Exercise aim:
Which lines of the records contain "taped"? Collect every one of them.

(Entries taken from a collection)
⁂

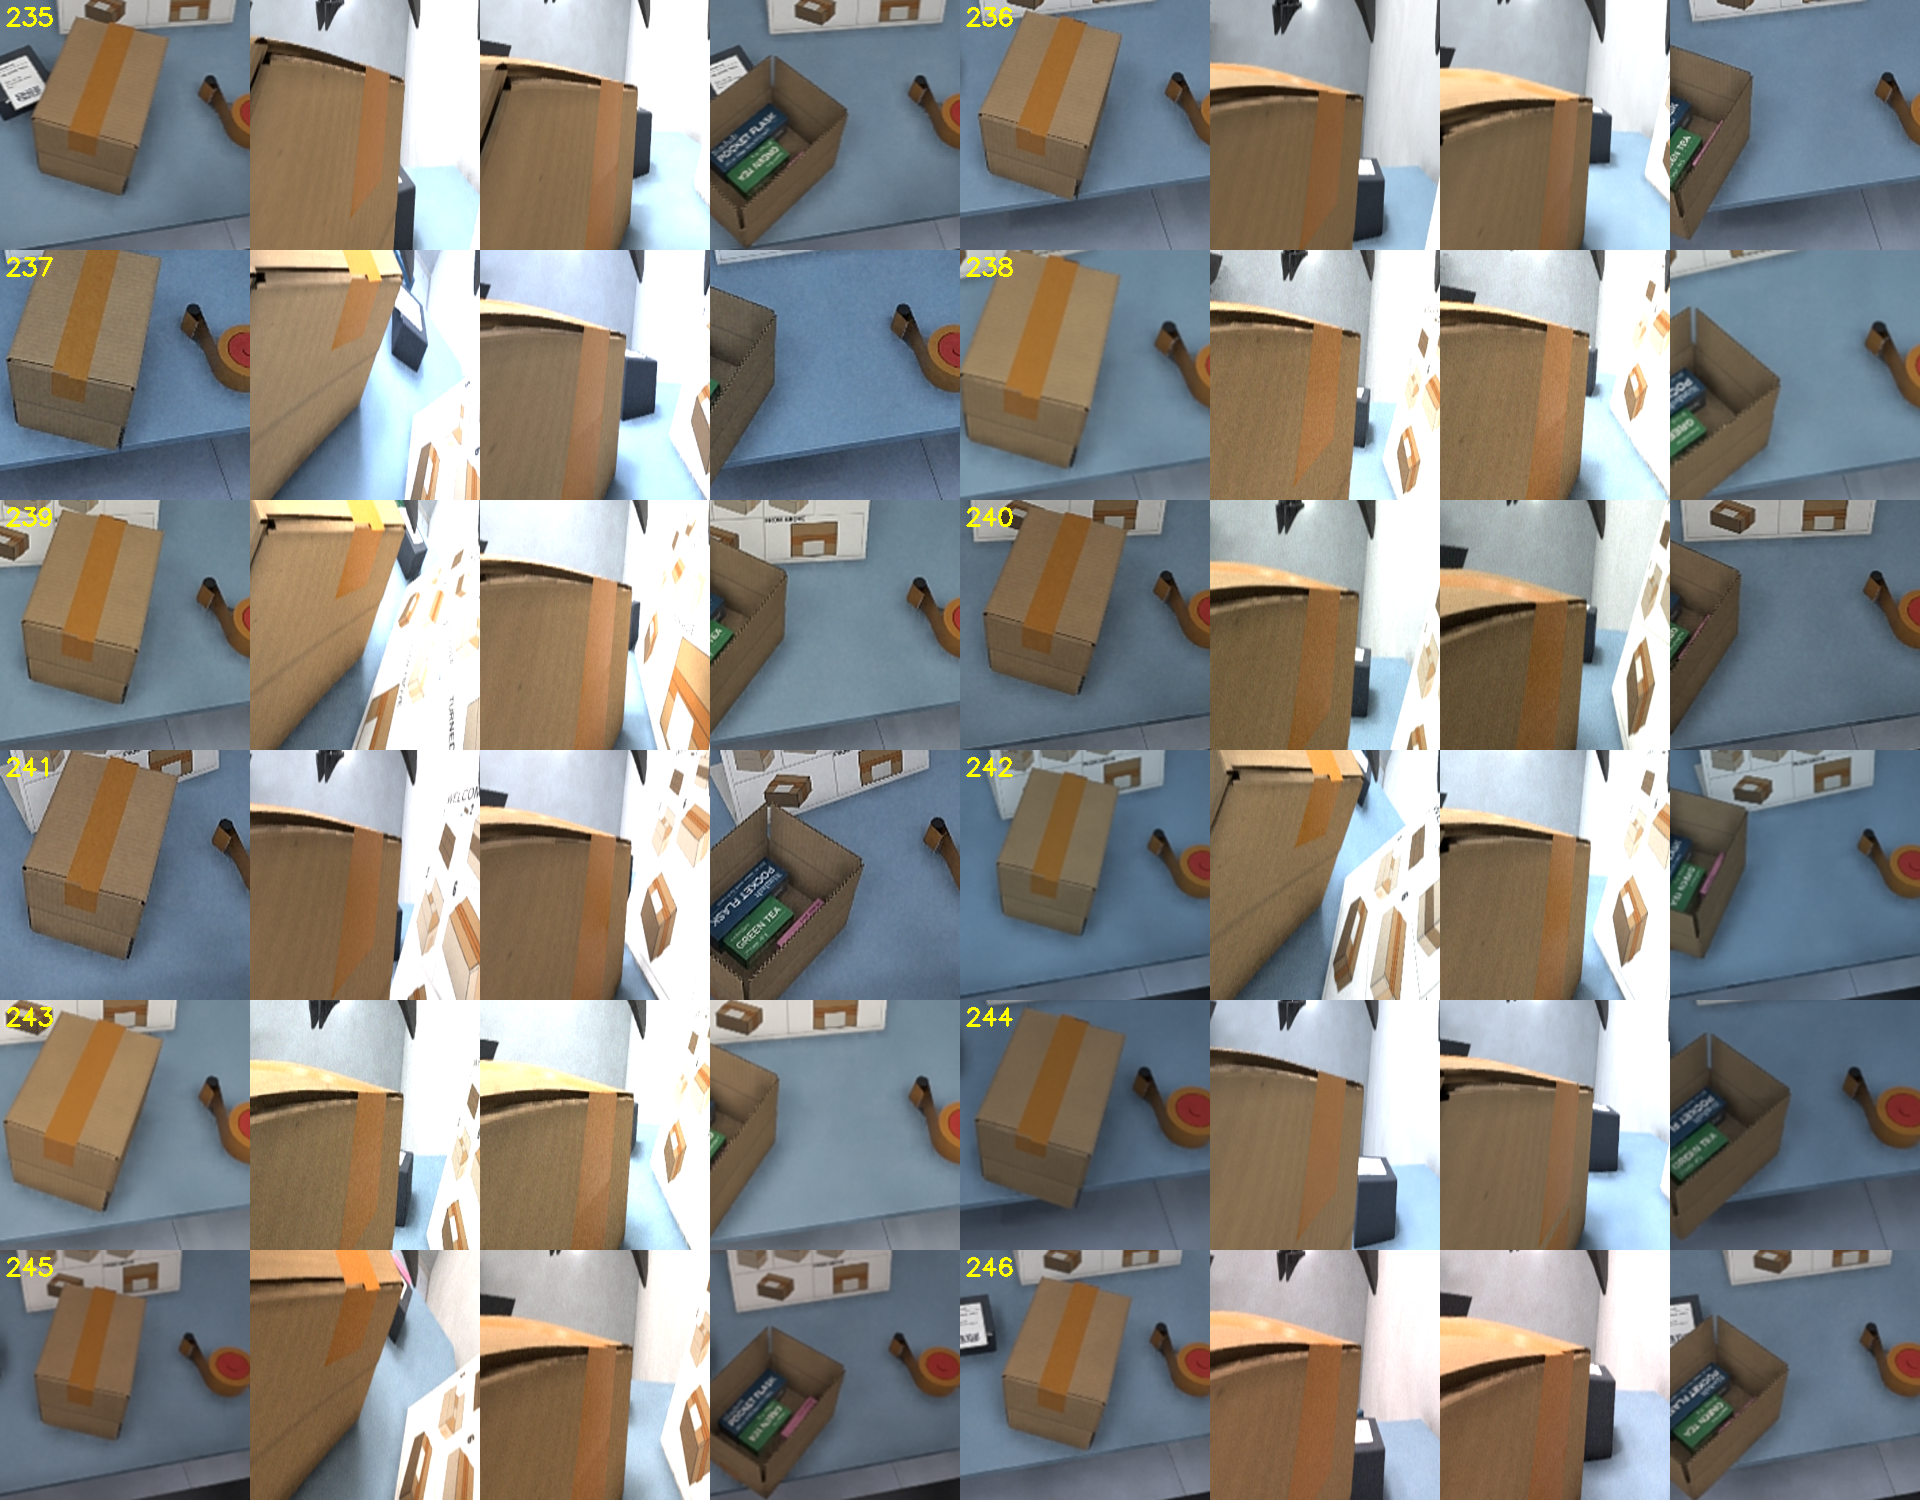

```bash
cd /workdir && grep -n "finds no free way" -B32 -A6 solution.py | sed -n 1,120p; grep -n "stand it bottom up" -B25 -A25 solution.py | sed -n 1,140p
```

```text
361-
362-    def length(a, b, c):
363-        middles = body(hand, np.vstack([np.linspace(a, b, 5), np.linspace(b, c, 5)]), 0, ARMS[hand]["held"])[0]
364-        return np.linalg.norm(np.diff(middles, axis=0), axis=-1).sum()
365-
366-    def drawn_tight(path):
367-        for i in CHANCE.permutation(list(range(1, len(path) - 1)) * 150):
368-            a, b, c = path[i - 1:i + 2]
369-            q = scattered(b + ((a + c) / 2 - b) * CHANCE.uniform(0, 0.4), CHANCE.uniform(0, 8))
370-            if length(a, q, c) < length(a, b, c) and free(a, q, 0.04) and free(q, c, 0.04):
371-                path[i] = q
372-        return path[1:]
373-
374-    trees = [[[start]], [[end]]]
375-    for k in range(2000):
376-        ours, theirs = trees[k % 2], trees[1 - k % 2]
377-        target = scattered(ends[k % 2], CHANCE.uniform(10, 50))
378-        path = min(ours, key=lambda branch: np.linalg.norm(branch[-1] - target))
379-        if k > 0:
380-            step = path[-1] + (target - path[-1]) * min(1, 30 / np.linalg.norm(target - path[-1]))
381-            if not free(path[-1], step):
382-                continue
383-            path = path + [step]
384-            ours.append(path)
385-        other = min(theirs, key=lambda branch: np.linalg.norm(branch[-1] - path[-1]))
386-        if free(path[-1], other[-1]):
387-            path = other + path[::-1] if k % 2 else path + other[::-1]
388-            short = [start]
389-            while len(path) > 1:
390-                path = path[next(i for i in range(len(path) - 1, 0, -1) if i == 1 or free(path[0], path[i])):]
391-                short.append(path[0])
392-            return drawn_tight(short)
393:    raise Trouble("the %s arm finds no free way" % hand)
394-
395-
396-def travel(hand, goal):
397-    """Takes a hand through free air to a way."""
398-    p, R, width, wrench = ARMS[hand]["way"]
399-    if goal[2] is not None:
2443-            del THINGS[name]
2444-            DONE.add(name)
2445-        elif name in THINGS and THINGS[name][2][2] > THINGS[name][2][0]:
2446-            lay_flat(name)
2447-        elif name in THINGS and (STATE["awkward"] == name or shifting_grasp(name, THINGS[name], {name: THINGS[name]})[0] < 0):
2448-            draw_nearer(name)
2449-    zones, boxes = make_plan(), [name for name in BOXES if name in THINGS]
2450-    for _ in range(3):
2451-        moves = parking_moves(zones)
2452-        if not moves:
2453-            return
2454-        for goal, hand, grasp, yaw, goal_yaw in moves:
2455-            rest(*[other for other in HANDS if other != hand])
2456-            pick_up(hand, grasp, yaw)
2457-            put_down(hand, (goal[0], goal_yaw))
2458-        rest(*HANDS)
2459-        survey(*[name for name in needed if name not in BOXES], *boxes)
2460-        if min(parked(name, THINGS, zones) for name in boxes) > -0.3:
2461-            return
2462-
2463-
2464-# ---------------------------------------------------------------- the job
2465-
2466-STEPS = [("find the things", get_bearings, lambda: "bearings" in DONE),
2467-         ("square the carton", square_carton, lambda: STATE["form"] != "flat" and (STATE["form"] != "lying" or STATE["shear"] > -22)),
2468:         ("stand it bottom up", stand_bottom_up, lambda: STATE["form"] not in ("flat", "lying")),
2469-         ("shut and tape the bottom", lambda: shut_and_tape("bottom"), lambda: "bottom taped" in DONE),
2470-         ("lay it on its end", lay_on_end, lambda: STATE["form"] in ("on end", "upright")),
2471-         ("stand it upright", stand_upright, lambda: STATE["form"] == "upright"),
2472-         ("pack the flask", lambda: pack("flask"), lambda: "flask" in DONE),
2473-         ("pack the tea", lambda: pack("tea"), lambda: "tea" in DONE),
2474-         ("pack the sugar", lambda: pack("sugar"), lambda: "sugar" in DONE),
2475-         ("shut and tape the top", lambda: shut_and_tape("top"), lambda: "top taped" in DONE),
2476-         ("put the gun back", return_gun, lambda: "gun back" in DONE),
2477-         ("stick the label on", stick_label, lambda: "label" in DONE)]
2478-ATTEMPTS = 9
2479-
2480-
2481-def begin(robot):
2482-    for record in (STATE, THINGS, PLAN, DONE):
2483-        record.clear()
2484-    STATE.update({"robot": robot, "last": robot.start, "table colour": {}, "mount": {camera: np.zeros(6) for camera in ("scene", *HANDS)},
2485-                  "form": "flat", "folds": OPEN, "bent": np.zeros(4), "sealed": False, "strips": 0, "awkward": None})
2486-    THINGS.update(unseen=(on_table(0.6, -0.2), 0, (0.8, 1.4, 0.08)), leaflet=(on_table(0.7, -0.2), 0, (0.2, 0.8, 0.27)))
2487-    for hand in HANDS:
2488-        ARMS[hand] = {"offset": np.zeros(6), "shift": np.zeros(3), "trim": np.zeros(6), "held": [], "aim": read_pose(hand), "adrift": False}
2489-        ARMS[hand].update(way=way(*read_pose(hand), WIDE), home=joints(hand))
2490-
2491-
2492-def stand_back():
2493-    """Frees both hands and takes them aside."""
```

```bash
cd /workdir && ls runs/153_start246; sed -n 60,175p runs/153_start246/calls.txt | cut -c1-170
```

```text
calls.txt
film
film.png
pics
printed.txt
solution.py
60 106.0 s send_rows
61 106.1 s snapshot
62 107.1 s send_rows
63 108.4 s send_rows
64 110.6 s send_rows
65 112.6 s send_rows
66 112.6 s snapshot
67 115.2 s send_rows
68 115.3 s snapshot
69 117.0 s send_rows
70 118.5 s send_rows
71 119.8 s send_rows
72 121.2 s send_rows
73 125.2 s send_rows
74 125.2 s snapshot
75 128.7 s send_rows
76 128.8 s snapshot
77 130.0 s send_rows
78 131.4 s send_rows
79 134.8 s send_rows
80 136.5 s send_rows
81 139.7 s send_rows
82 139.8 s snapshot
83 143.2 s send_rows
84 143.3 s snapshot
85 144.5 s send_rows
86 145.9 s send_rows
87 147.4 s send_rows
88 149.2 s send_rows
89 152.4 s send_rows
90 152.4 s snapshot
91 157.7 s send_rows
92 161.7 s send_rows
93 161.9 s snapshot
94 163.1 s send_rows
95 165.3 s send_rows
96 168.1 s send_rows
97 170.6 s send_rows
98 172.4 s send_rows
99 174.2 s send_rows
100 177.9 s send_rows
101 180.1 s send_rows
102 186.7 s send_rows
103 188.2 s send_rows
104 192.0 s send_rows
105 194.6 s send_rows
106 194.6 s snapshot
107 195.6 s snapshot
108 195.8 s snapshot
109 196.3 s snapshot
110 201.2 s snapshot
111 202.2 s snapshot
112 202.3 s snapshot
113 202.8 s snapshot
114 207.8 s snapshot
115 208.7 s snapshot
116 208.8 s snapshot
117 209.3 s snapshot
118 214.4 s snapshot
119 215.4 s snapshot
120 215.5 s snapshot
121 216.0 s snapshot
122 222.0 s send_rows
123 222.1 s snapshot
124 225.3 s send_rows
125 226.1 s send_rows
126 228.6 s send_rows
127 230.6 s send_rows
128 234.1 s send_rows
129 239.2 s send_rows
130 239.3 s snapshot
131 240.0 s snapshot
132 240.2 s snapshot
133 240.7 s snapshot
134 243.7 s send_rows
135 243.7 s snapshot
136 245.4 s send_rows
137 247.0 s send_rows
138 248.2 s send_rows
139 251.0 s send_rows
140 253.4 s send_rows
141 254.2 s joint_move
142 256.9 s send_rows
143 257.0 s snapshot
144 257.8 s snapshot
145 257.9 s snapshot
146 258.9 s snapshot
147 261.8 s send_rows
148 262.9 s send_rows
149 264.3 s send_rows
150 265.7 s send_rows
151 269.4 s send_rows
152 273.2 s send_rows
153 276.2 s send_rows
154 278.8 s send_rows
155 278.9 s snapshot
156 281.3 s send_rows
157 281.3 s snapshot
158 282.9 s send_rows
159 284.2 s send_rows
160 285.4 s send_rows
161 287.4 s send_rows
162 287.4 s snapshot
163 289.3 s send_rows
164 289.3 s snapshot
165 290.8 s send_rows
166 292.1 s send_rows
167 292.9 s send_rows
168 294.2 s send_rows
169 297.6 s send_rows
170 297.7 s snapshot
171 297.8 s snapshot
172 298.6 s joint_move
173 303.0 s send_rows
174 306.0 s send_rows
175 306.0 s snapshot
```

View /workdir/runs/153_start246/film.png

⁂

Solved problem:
2469-         ("shut and tape the bottom", lambda: shut_and_tape("bottom"), lambda: "bottom taped" in DONE),
2475-         ("shut and tape the top", lambda: shut_and_tape("top"), lambda: "top taped" in DONE),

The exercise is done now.